Understanding Persistent Identity: How Trust Becomes Something You Can Reuse


Last week, we introduced persistent identity as a new way to carry verified trust across every workflow on the Proof platform. The idea is straightforward. When someone verifies their identity, that verification should not disappear the moment they complete a task. It should remain available, so the next interaction starts with confidence instead of repeated steps.
Today, digital identity rarely works that way. A user verifies themselves to open an account, then again to recover it, then again to make a change, then again to complete a transaction. Each workflow handles identity in its own isolated way. That fragmentation creates friction for users and unnecessary complexity for teams.
Persistent identity solves this by providing one verified identity the platform can recognize and reuse throughout the lifecycle. Users complete fewer repetitive steps. Organizations see a consistent, high-assurance understanding of who is taking action. And every event ties back to something durable rather than a one-time snapshot.
Why repeated verification creates unnecessary friction
Identity systems have long been designed as one-off checkpoints. They confirm who a user is in the moment, authorize the action, and then discard that trust. When the user moves to the next workflow, the process starts over.
This leads to predictable problems:
- Repetition for users. The same captures and checks appear in multiple workflows.
- Inconsistent signals for teams. Each workflow produces its own identity results instead of relying on a shared source of truth.
- Operational overhead. Teams spend time stitching together identity evidence that should already be connected.
Persistent identity removes these resets. Trust established once can be reused safely many times.
How persistent identity works
Persistent identity follows a simple lifecycle: verify once, save it, reuse it.

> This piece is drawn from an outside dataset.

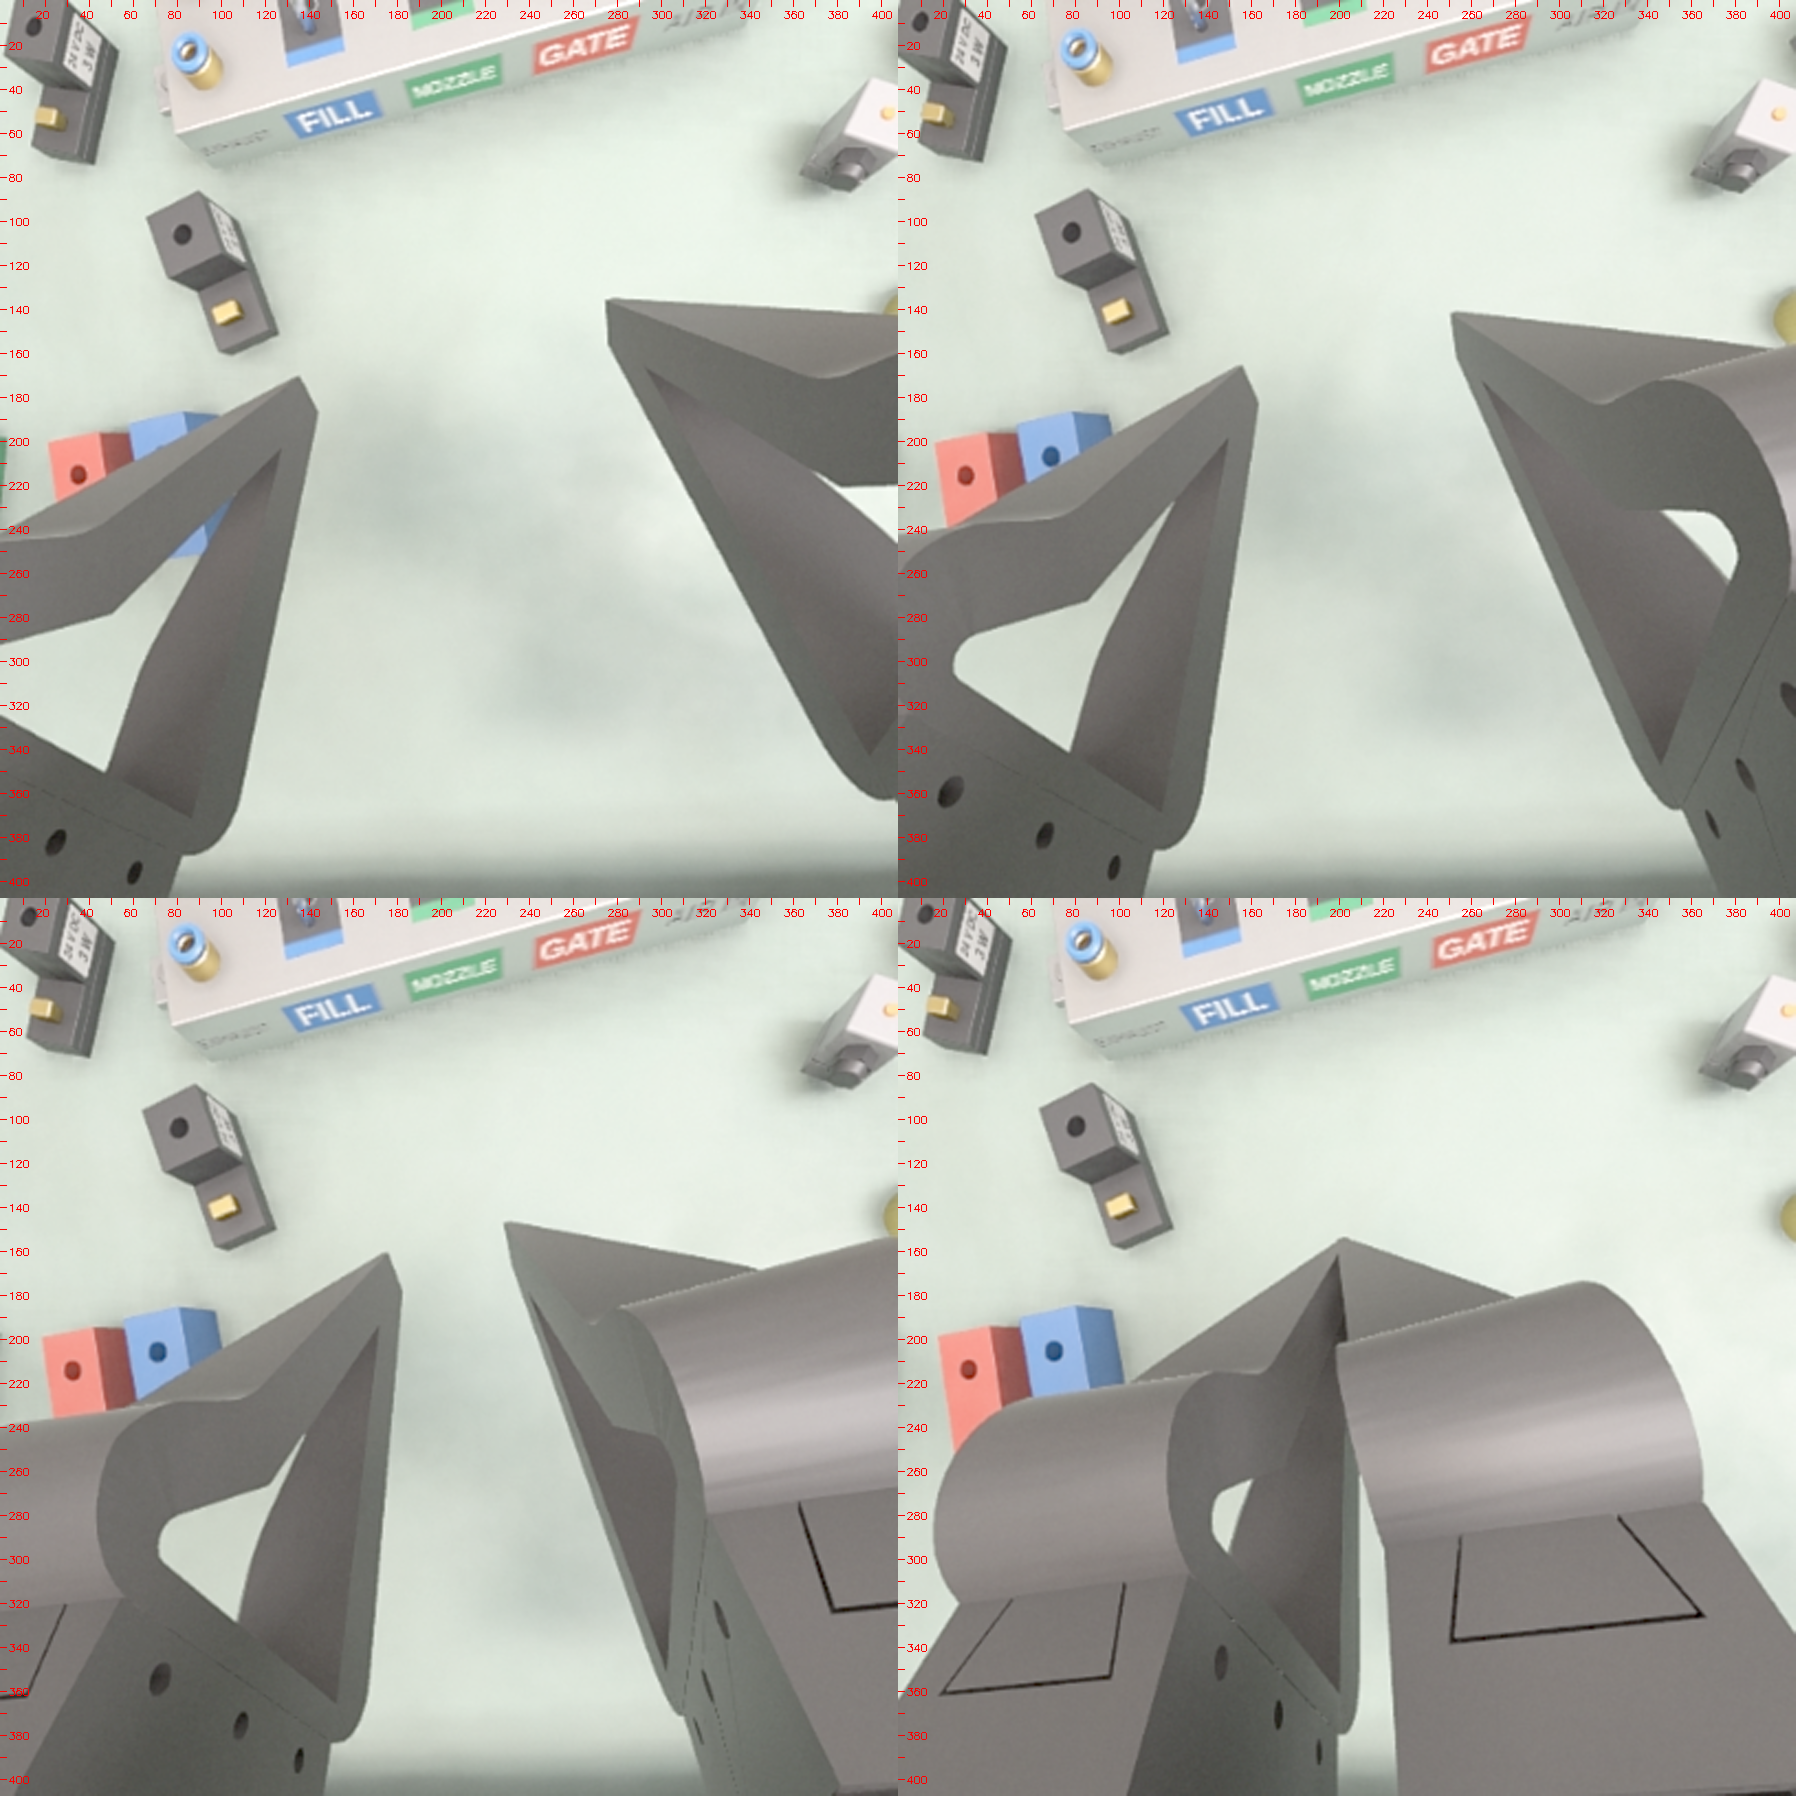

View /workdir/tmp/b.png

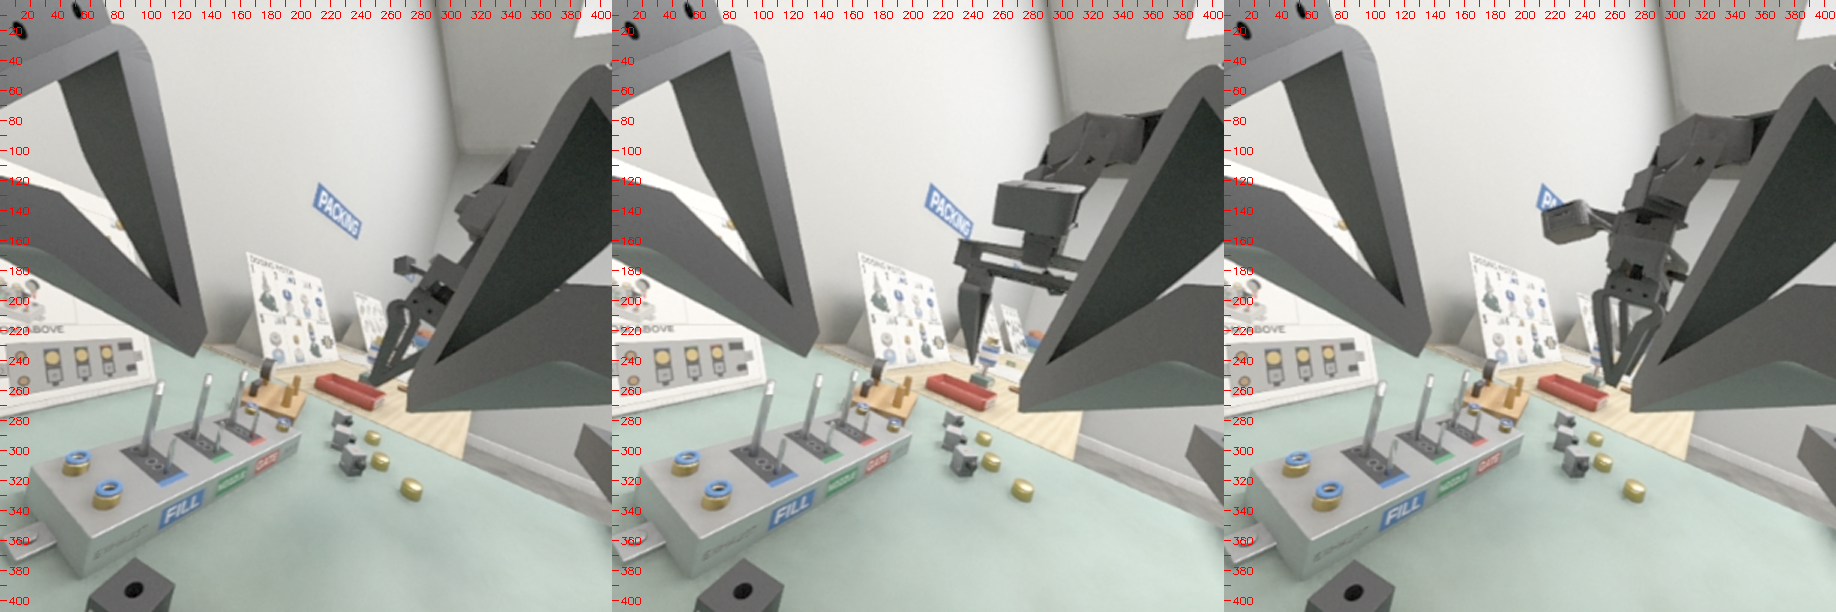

1. The user completes a high-assurance identity verification
The user goes through Proof’s existing verification flow: ID capture, selfie, and liveness check..
2. The user may opt into saving their verified identity with Proof
After verification, Proof creates a persistent version of the identity, allowing the user to re-verify themselves with MFA and face-scan in their next transaction.
3. When identity is needed again, the user does not start over
Any future workflow that requires identity assurance can reference the persistent identity instead of triggering a full verification.
4. The user completes a lightweight re-authentication step
To confirm that the returning user is the same individual, the platform performs a contextual re-authentication such as:
- a likeness check
- a liveness check
- a quick biometric step-up
- or a low-friction confirmation if risk is minimal
5. The user completes the workflow with the same level of trust
Once authenticated, the user can sign, certify, recover an account, or perform any other action. The assurance level remains high because the process is anchored to the original verified identity.
How this improves workflows across the Proof platform
With a persistent identity in place, different workflows can reference the same trusted identity, which affects many user journeys:
- Signing and notarization: returning users complete fewer steps.
- Transaction certification: Valuable high-frequency actions can be verified quickly.
- Account recovery: users create verifiable identity records over time that result in a more secure account recovery process..
- Support interactions: Instead of relying on ad-hoc verifying questions or low-assurance checks, agents can be confident that they’re supporting a known user.
The result is a more consistent, predictable experience for users and a clearer, more reliable trust model for organizations.
Built with privacy and control in mind
Persistent identity also creates a clearer, more dependable foundation for security and privacy. When high-value actions reference a verified identity rather than a collection of temporary signals, the platform can make more informed decisions about who is taking action. This makes common attack paths, such as relying on stolen credentials, far less effective because the system expects confirmation from the verified user, not just a password or token.
This added assurance does not require collecting more data. It reduces exposure by eliminating repeated identity checks that ask users to resubmit sensitive information. Each re-authentication uses only what is necessary to confirm the user is present, and the user controls when their identity is reused. The result is more confidence in each action, with less friction and a smaller surface area for risk.
Why persistent identity matters
Digital workflows move quickly. Expectations are high. Fraud is sophisticated.Re-verifying the same user over and over is inefficient for everyone involved.
Persistent identity gives organizations a reliable, reusable identity layer that works across workflows. It gives users a smoother experience without lowering security, and teams a clearer, more consistent identity signal to base decisions on.
Identity becomes an asset the platform can carry forward, not a step that resets every time something new happens.